Может показаться странным утверждение, что люди, устроившие массу войн, в которых погибли миллионы, создавшие оружие, способное уничтожить всю планету, могут считаться низко агрессивными. Однако Рэнгем, как и ученые-биологи, различает два типа агрессии — агрессия реактивная, стремление вступить в конфликт в ответ на сиюминутный раздражитель, и агрессия проактивная, целенаправленная, продуманная. Агрессия хулигана и агрессия охотника.
Реактивная агрессия у человека по сравнению с дикими животными невероятно низкая. Причём это относится не только к «цивилизованным» людям, но и к тем, кто в просторечии считается «дикарями». В любой деревне внутри африканских джунглей вы встретите не больше, а чаще всего и гораздо меньше уличных и домашних конфликтов, чем в современном мегаполисе. Иными словами, человек — ласковый и домашний вид по отношению к своим.
Эти ласковость и домашность, по мнению Рэнгема, воспитывались чрезвычайно суровыми мерами, в частности смертной казнью, которая стала эффективной гарантией добродетели и социальной кооперации. Тех, кто был агрессивен, опасен в отношении соплеменников, не готов к взаимодействию, попросту убивали (и они не оставляли потомства, так что социальный отбор сказывался на следующих поколениях).
А вот проактивная агрессия у людей невероятно высока. На территории врага, на «территории войны», по отношению к чужакам человек зачастую не знает вообще никаких этических ограничений, никакой жалости. И здесь тоже нет принципиальной разницы между дикарями и сверхцивилизованными людьми. И те и другие полагают, что во взаимодействии с чужаком можно всё или почти всё.

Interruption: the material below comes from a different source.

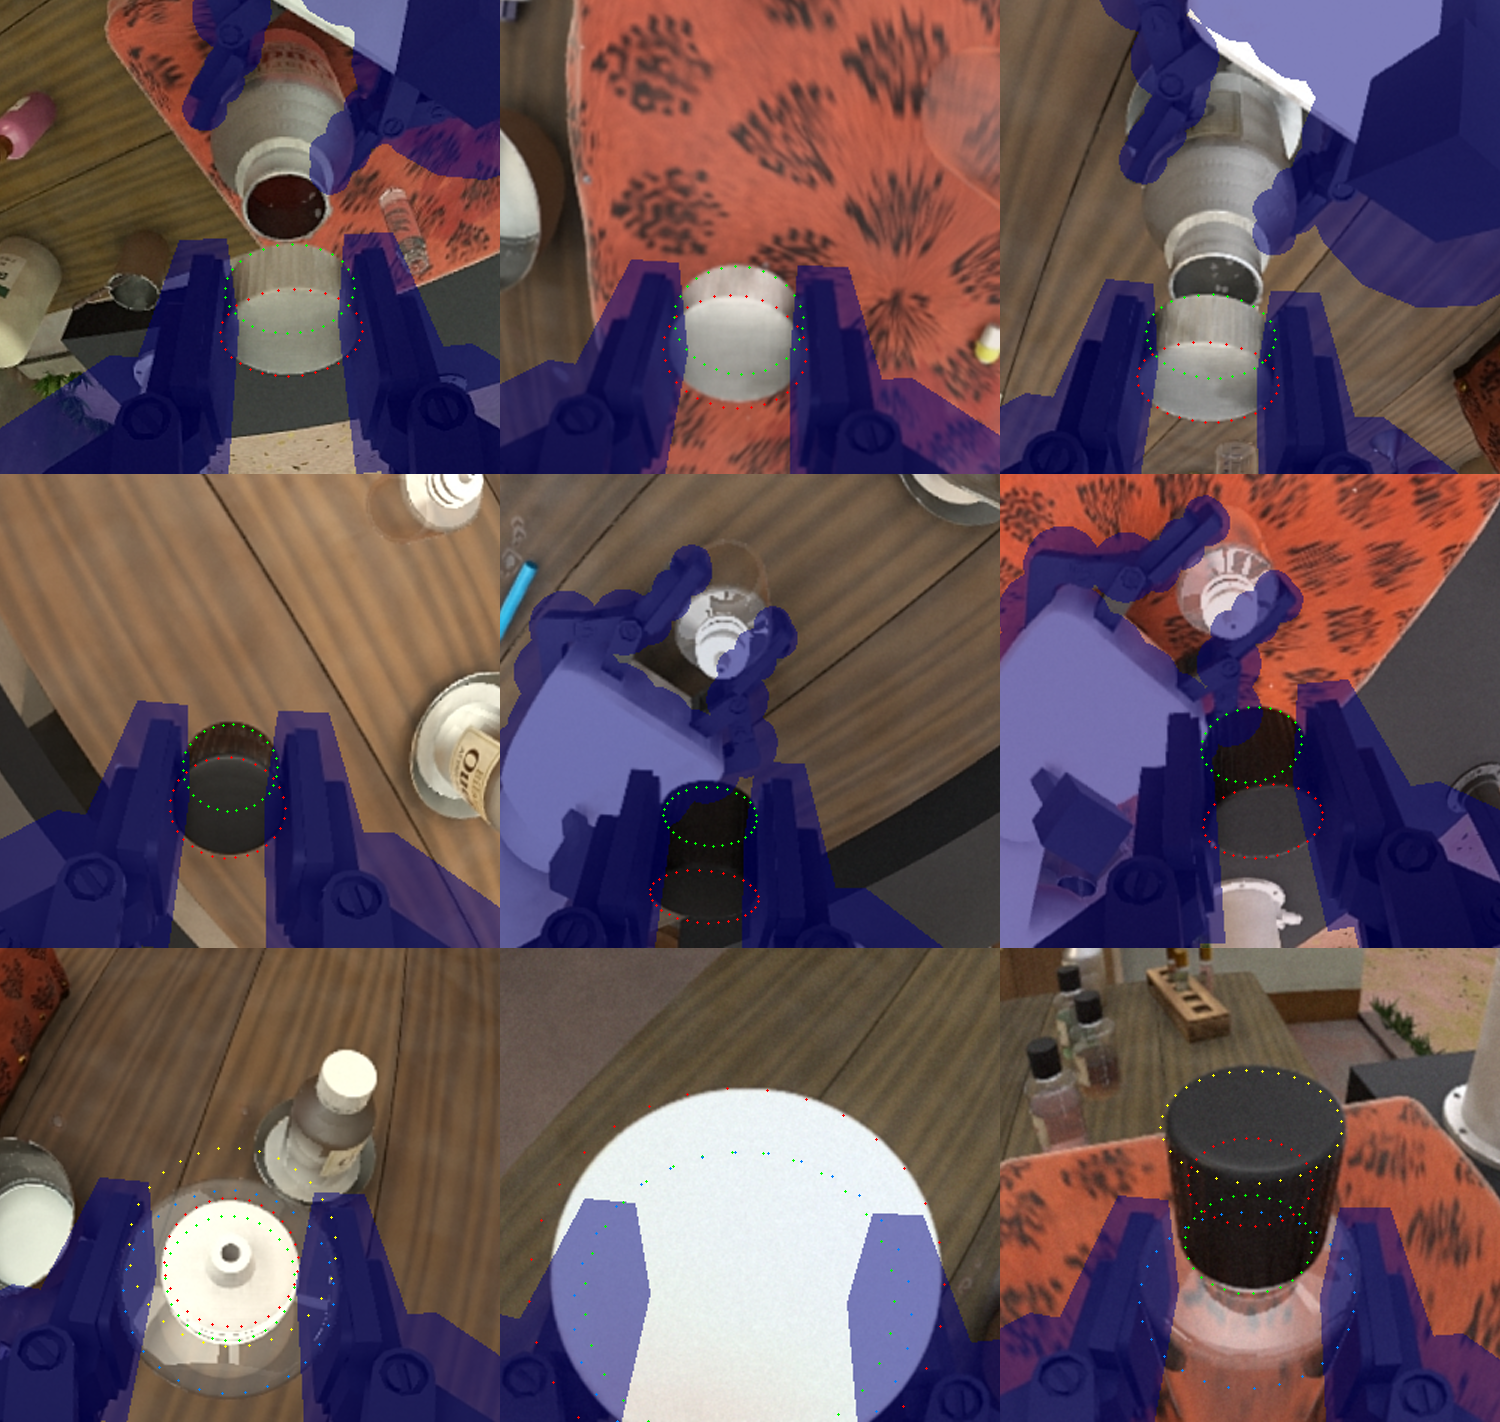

Какое всё это имеет отношение к миграции? Самое прямое. Мигрант может быть десять тысяч раз замечательным, спокойным, неконфликтным человеком в своей деревне или кишлаке, в обществе, где отработаны усваиваемые с младенчества механизмы подавления реактивной агрессии по отношению к своим. Но в чужой стране, чужом городе, среди людей другого языка он оказывается на «территории войны», где включаются механизмы проактивной агрессии. Он здесь не мирный односельчанин, а охотник, хищник, завоеватель. Растормаживаются и механизмы реактивной агрессии, когда набрасываются на первого встречного по незначительному поводу, так как он — чужак, а земля под ногами — не своя.
Иными словами, если применять категории теории Рэнгема, мигрант, оказавшись в чужой среде, каковым для него является российское общество, значительно «дичает» не только по сравнению с правилами нашего социума, но и по сравнению с правилами своего собственного. Но такой одичавший человек станет и в работе довольно бесполезен, и опасен для своих же соплеменников, других мигрантов.
И вот, для возвращения его в одомашненное состояние возникают параллельные нашему обществу мигрантские социальные структуры, которые призваны заменить им покинутый кишлак. Землячества, бойцовские клубы, появились уже даже закрытые от внешних кинотеатры «только для своих». Другими словами, формируется параллельное нашему общество. Тем самым «одичавший» мигрант снова приручается по отношению к своему социуму. Но не к нашему.
А вот как относиться к нашему, ему расскажут радикальные проповедники салафизма. Доктрина, которая предполагает полное неподчинение законам государств, контролируемых «кафирами и мунафиками», то есть не только неисламских государств, но и «недостаточно» исламских (с точки зрения экстремистов, конечно). Проактивная агрессия мигрантов выводится такой идеологией на пик — по отношению к чужим и врагам можно позволить себе всё что угодно. У них есть своя территория внутри нашего общества — гетто и землячества, — и у них есть «территория войны» в виде нашего пространства.
Чем больше мигрантов в стране, тем больше эти две угрозы синхронизируются. С одной стороны, поток одичавших приезжих с расторможенной агрессией. С другой — параллельные общества, связывающие этих мигрантов и накачивающие их агрессивной идеологией. И бытовое насилие, и терроризм тут идут рядом и взаимно усиливают друг друга. Большие и малые случаи агрессии в какой-то момент вполне могут слиться в по-настоящему массовый беспредел, участники которого будут бояться восстановления порядка и неизбежного наказания, а потому готовы будут идти до конца для разрушения государства, в котором находятся.